Este blog visa reunir textos e comentários dos alunos da disciplina Sociologia da Ciência e da Técnica, oferecida no segundo semestre de 2010 no Programa de Pós-Graduação em Sociologia da UFSC, sob a coordenação da Profª Tamara Benakouche. A disciplina tem como objetivo analisar a produção da ciência e a inovação tecnológica como elementos centrais para o entendimento da dinâmica social moderna. Nesse sentido, visará o estudo de questões teóricas - colocadas por autores clássicos e contemporâneos - e práticas, postas por processos sócio-políticos mais recentes. Adotando a perspectiva construtivista, procurará desenvolver uma crítica a análises que sustentam a natureza apolítica da pesquisa científica e o determinismo da técnica, resgatando a importância de novas formas de cidadania científica e das redes sociotécnicas.

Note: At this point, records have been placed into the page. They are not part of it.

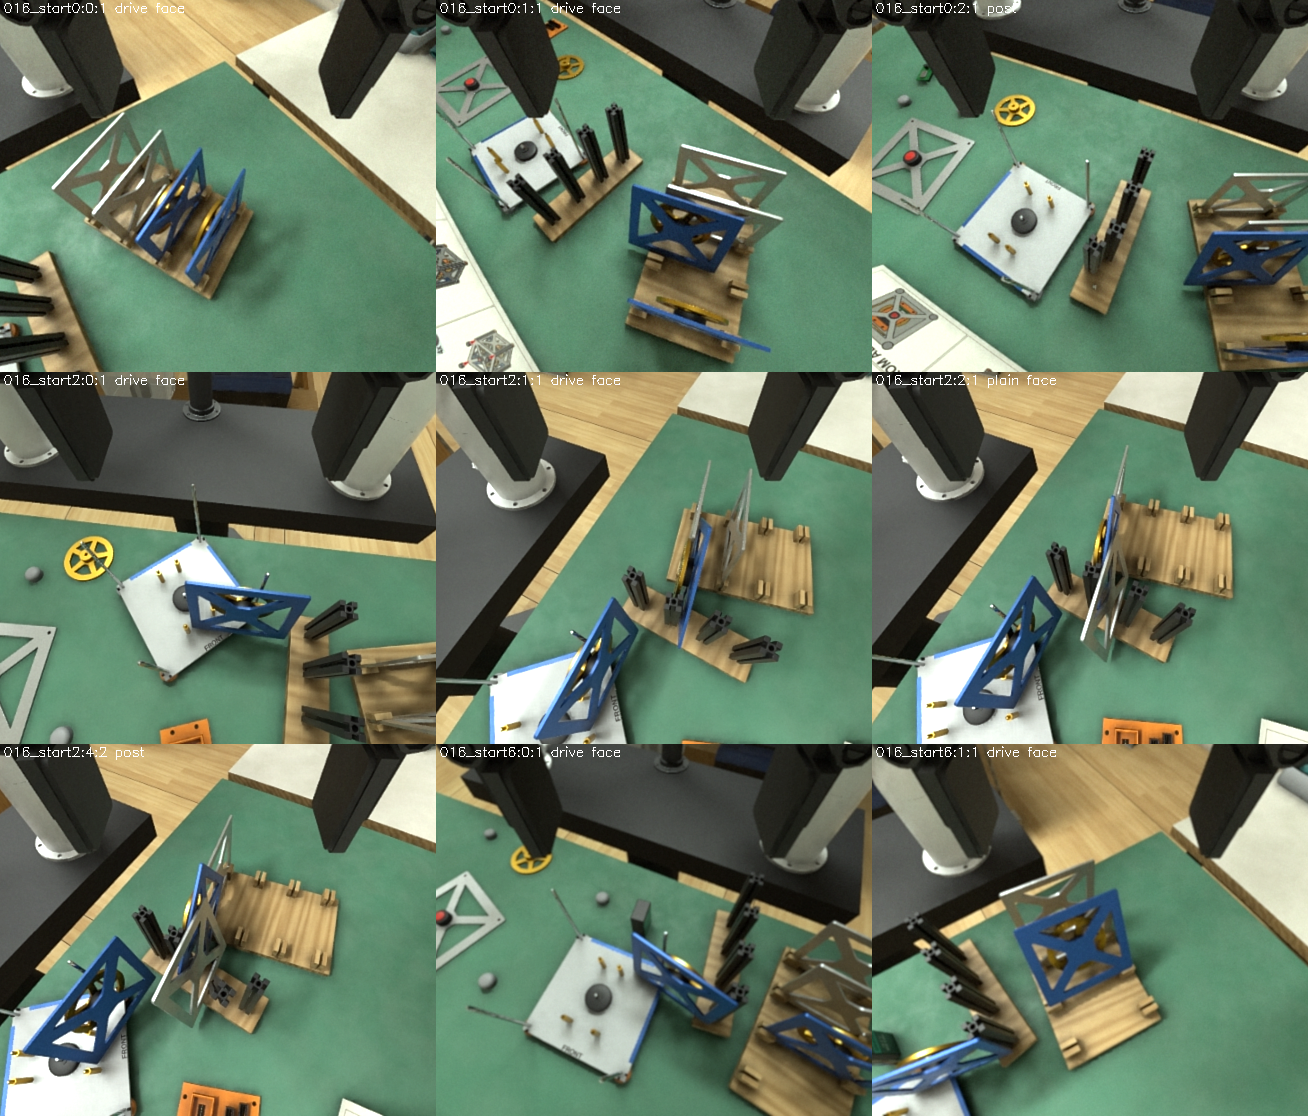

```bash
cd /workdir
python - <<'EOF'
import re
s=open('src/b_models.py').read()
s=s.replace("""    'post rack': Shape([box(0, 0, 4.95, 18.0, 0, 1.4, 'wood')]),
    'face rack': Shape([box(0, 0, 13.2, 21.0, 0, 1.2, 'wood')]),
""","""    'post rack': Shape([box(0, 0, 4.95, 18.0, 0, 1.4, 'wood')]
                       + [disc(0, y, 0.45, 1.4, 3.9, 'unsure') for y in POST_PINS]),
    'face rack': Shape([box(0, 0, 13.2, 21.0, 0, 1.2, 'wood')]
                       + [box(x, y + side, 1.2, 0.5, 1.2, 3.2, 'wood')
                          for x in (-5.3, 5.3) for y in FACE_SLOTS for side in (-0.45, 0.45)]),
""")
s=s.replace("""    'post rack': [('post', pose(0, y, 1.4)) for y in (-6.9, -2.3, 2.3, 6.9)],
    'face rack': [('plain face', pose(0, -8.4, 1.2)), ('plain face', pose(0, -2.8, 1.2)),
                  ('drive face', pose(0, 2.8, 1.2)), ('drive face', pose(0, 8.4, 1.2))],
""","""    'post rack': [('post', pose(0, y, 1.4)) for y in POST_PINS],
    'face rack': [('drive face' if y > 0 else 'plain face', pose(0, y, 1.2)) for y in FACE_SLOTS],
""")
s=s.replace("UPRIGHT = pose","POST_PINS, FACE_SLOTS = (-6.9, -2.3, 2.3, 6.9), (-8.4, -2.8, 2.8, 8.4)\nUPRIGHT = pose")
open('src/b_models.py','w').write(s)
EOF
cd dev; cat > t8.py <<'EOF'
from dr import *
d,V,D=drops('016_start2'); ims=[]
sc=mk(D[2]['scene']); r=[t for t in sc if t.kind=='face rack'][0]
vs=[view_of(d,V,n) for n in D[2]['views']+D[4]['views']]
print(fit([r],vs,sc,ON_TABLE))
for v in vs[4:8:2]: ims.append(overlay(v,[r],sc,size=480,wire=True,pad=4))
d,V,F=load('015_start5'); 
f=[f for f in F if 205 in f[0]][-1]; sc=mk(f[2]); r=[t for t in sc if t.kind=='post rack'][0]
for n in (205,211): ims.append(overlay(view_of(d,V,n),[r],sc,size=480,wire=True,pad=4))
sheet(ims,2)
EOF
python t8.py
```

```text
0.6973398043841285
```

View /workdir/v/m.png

quarta-feira, 13 de outubro de 2010

Relatos da Sessão 7 - 6/10/2010

Relatos da Sessão 7 - Tema: A perspectiva construtivista ou sociotécnica

Por Manuel Franco Avellenada

A aula esteve dividida em três partes, assim: na primeira parte, retomaram-se algumas questões sobre a sessão anterior relacionadas com a linguagem; neste sentido, se mencionou a importância do estudo da linguagem na ciência e se referenciaram os trabalhos de Austin. De outro lado, fizeram-se rápidas apresentações sobre atividades realizadas pelos integrantes do grupo que não estiveram na sessão anterior, situação que levou à descrição rápida das propostas de ciência pós-normal, de Silvio Funtowicz, e de sistema-mundo, de Immanuel Wallerstein.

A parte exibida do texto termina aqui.